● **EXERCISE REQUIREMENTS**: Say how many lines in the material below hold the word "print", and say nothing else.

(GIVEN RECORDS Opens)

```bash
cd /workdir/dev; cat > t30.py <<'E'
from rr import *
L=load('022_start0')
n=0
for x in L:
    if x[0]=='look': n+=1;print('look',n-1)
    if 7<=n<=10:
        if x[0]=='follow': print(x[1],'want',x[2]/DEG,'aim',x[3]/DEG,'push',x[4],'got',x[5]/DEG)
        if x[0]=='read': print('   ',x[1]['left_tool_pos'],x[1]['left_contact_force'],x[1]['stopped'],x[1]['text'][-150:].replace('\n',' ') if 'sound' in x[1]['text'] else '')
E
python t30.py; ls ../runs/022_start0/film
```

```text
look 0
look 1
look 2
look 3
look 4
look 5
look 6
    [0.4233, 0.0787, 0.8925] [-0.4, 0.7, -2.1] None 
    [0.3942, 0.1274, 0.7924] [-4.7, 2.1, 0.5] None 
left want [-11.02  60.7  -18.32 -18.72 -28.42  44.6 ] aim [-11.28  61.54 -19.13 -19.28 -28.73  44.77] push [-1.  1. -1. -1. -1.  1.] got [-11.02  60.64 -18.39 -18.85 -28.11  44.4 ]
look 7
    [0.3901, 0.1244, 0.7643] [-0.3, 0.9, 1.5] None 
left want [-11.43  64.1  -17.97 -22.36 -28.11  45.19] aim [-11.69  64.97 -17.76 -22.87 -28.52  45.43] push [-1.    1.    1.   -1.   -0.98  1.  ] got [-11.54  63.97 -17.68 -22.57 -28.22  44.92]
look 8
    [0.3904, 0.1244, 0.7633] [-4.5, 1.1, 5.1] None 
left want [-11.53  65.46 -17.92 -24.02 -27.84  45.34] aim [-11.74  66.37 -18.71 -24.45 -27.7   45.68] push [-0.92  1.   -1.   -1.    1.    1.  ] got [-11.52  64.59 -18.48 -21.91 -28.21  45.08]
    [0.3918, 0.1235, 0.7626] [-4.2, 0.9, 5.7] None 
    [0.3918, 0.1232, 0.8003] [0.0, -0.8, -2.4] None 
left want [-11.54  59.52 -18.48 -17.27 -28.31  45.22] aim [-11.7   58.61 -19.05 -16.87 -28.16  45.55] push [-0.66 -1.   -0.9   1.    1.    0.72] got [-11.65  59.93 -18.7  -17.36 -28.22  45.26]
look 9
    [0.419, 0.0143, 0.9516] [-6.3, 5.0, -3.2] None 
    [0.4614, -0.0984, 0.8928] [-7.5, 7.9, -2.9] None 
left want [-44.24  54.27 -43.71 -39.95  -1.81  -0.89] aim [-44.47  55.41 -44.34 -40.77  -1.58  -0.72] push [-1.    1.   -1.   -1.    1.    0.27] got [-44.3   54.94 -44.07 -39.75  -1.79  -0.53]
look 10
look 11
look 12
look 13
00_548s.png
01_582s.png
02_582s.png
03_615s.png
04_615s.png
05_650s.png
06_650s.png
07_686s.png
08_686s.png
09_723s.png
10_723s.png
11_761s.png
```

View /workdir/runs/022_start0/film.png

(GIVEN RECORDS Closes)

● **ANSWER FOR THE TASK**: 3